In May, an EF4 tornado carved a 60-mile swath through Somerset and London in Southern Kentucky, killing 19, injuring more than 100 and inflicting close to $350 million in damages. Less than 20 miles from where the twister struck, fourth-generation farmer Wooldridge — whose family’s ties run deep and who lives on the same acreage where he grew up — was on the ground the next morning, surveying the devastation.  

Among the torn-apart homes, splintered trees and demolished cars that had been spun like tops before being dumped yards away, all Wooldridge could do was think about how to stop the cycle of destruction and loss.

“We saw exactly why the buildings failed…and to be truthful, we’ve known why buildings fail for a long, long time,” said Wooldridge, who earned his bachelor’s degree in biosystems engineering and master’s in manufacturing systems engineering (with an additive manufacturing focus) from UK’s Stanley and Karen Pigman College of Engineering, in 2001 and 2019, respectively.  “It isn’t a big mystery as to why they failed. We’ve had the engineering data and computer models for years. The problem is that every time we rebuild, we use the exact same materials and the exact same building processes.”

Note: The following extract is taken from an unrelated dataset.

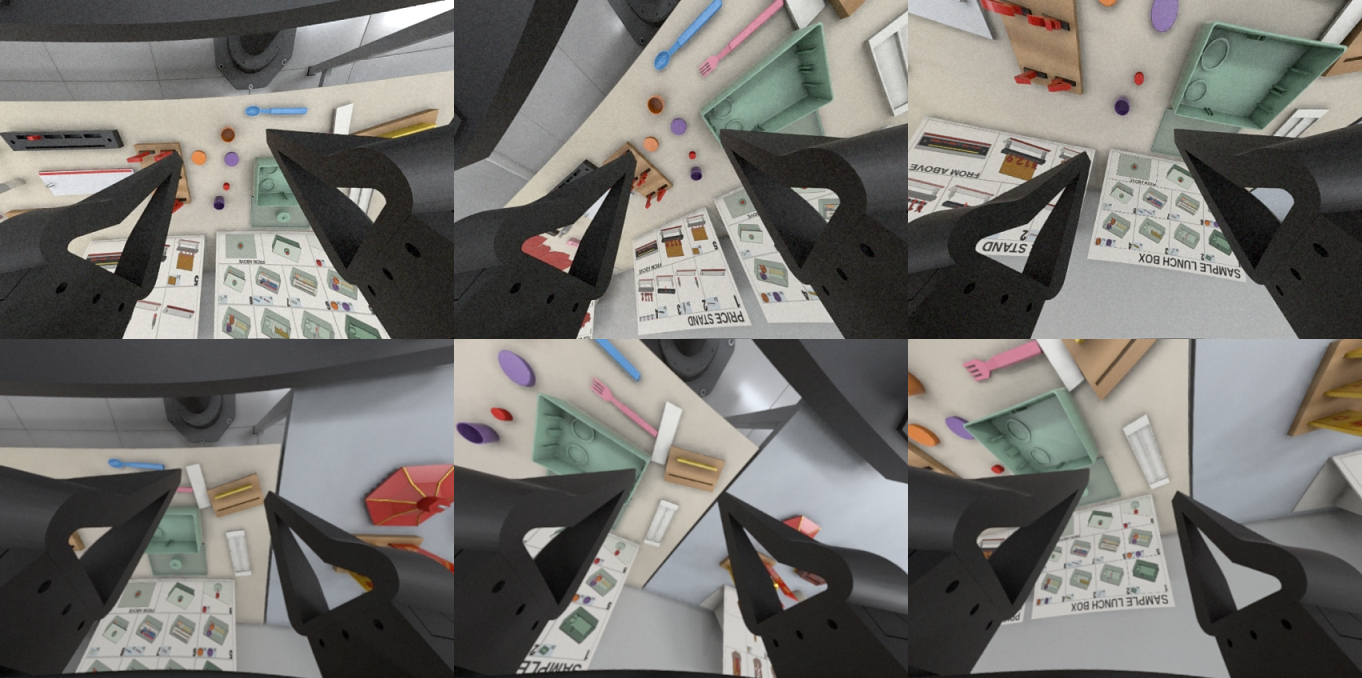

The devastation mirrored scenes Wooldridge had witnessed before: the EF3 and EF4 tornadoes that tore through Western Kentucky in December 2021, and the floods on both sides of the state in 2022 and 2023, when gentle streams became raging rivers in a matter of hours, sweeping buildings from their foundations, erasing roads and corralling vehicles into twisted piles beneath collapsed bridges.

For Wooldridge, the devastation wasn’t abstract: friends and neighbors were left homeless, repeating, once again, the familiar cycle of destruction and loss witnessed by folks in towns like Mayfield, Bremen, Hazard, Jackson and Hindman.

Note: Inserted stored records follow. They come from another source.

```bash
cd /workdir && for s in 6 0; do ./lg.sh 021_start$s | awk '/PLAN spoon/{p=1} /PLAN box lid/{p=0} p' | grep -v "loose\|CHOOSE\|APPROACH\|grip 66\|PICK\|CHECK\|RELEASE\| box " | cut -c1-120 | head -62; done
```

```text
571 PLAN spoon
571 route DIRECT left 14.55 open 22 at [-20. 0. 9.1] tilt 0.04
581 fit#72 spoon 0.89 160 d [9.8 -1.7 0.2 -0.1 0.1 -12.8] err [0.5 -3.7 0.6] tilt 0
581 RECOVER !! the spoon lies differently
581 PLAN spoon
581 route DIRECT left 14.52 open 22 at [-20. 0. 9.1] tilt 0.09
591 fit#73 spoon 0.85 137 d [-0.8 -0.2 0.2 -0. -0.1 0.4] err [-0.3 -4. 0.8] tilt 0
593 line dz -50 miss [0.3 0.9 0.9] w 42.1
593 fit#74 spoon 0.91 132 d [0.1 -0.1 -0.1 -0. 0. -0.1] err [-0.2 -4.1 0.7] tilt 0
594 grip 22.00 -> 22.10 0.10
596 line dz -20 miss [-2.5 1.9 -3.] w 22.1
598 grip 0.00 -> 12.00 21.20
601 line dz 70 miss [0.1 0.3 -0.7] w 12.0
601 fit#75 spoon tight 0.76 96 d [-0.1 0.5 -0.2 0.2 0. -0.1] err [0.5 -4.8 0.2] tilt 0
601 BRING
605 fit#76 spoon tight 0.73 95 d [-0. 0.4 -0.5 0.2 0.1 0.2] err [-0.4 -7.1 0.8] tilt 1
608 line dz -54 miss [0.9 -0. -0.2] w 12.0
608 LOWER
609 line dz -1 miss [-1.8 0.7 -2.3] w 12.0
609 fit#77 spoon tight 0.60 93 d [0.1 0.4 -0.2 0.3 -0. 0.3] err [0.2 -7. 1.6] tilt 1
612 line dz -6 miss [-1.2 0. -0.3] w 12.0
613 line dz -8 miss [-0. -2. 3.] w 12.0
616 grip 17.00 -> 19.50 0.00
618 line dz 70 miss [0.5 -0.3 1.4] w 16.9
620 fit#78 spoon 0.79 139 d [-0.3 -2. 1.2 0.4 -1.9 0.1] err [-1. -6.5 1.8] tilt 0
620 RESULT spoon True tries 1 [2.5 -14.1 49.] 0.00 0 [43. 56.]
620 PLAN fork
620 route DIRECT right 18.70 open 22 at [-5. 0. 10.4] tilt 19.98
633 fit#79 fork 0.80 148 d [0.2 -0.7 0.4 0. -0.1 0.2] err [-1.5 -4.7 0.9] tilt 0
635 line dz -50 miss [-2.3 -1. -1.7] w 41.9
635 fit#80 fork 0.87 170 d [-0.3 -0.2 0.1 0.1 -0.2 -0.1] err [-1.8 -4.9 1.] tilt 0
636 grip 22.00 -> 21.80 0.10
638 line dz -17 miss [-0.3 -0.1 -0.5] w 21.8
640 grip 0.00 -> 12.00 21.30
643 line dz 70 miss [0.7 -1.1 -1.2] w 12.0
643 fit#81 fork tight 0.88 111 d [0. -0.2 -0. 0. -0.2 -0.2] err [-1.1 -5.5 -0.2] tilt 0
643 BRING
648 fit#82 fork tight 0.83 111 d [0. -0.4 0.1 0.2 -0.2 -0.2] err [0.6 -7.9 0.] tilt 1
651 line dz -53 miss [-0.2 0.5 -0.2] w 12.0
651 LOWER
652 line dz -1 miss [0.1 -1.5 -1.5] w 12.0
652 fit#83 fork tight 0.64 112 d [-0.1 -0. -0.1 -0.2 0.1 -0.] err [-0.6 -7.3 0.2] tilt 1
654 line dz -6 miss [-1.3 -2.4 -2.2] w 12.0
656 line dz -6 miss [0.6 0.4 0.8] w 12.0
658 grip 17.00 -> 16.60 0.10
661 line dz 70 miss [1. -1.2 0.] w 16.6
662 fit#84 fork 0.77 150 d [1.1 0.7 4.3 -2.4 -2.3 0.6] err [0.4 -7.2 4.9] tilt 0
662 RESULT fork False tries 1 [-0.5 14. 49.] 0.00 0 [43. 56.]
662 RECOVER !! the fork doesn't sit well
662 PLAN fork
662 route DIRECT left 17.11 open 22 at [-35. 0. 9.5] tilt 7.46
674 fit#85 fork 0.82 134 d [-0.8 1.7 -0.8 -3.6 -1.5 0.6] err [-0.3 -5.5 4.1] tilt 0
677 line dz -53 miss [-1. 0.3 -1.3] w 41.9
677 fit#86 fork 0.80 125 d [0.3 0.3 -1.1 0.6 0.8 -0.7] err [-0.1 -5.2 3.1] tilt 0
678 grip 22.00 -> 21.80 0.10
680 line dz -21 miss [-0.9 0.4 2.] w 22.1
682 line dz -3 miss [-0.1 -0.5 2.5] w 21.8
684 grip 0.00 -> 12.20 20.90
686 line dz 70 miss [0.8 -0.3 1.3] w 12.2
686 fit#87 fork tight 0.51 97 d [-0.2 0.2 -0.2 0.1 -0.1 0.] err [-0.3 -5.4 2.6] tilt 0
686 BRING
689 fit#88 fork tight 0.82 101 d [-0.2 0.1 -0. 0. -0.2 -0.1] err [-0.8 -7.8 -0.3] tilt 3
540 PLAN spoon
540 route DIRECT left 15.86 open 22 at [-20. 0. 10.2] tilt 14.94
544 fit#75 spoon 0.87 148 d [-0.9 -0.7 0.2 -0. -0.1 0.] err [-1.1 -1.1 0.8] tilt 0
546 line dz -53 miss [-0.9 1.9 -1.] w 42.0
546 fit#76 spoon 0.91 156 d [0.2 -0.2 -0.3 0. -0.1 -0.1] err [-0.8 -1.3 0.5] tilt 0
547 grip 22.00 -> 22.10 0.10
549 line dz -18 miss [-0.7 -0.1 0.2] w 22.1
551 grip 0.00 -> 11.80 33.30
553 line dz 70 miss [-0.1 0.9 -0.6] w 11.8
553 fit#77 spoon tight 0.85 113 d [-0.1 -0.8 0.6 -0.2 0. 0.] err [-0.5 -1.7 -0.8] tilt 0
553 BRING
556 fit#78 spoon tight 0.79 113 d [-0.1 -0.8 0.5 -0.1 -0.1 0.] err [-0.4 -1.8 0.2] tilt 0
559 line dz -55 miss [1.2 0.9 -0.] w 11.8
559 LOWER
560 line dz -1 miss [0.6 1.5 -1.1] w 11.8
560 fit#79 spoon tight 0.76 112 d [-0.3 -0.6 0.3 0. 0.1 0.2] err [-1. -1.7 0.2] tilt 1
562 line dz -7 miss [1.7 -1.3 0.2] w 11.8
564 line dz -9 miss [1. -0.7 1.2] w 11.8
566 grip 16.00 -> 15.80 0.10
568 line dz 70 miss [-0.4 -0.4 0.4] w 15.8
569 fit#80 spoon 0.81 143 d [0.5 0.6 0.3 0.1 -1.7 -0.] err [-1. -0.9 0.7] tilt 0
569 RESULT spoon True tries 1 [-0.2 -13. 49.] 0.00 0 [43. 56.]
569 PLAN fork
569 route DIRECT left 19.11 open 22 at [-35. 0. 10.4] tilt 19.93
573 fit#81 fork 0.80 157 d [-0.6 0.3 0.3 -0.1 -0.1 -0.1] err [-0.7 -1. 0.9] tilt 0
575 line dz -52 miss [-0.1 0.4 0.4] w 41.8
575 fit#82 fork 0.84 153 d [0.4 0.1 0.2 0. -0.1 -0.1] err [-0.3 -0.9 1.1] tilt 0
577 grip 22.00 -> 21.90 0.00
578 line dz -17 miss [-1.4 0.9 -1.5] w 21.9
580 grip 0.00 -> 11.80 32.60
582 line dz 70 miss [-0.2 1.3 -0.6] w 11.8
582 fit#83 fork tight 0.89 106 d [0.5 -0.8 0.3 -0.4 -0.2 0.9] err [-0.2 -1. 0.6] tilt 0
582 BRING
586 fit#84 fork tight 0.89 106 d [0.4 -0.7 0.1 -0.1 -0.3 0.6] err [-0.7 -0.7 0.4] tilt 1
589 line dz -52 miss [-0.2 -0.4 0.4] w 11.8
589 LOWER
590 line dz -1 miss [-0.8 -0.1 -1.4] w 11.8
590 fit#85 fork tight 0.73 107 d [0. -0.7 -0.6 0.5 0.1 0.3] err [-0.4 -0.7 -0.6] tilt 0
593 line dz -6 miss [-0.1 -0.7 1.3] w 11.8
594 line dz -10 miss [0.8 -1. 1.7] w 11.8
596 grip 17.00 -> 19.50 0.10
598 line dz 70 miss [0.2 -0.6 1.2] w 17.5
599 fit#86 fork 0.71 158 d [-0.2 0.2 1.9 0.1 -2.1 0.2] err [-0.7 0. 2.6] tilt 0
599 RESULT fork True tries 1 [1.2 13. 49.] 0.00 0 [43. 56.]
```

The storms seem only to be intensifying. With each season, the question grows louder: how do we build something that lasts?

Wooldridge has asked that very question for years. From his base at Somerset Community College (SCC), where he serves as director of the Kentucky Community and Technical College System’s (KCTCS) Additive Manufacturing Center, he leads a team that is rethinking housing from the ground up — literally.

Kentucky’s unique position makes it a bullseye for severe weather — storms that Matthew Dixon, UK Agricultural Weather Center senior meteorologist, said will only intensify and strike more often.

“Kentucky is in a unique spot,” Dixon said. “Here in the lower Ohio Valley, different air masses collide. We have cold, dry air dropping in from Canada. We have warm, moist air rising from the Gulf. That mix makes Kentucky the perfect place for storms to ignite, sometimes leading to major disasters. Their frequency has surged in recent decades, taken to another level as our weather patterns become more extreme.”

A month after the tornadoes ripped through their community, Wooldridge and his team turned their innovative ideas into reality, casting Kentucky’s first 3D-printed concrete home. Students, faculty, contractors, government officials and the media watched as the house rose — a tangible model of homes engineered to endure whatever Nature Herself throws at them.

Wooldridge and his team began experimenting with 3D-printed concrete (additive manufacturing) homes in 2022, after the Eastern Kentucky floods revealed a stubborn pattern: communities were rebuilt only to be destroyed again.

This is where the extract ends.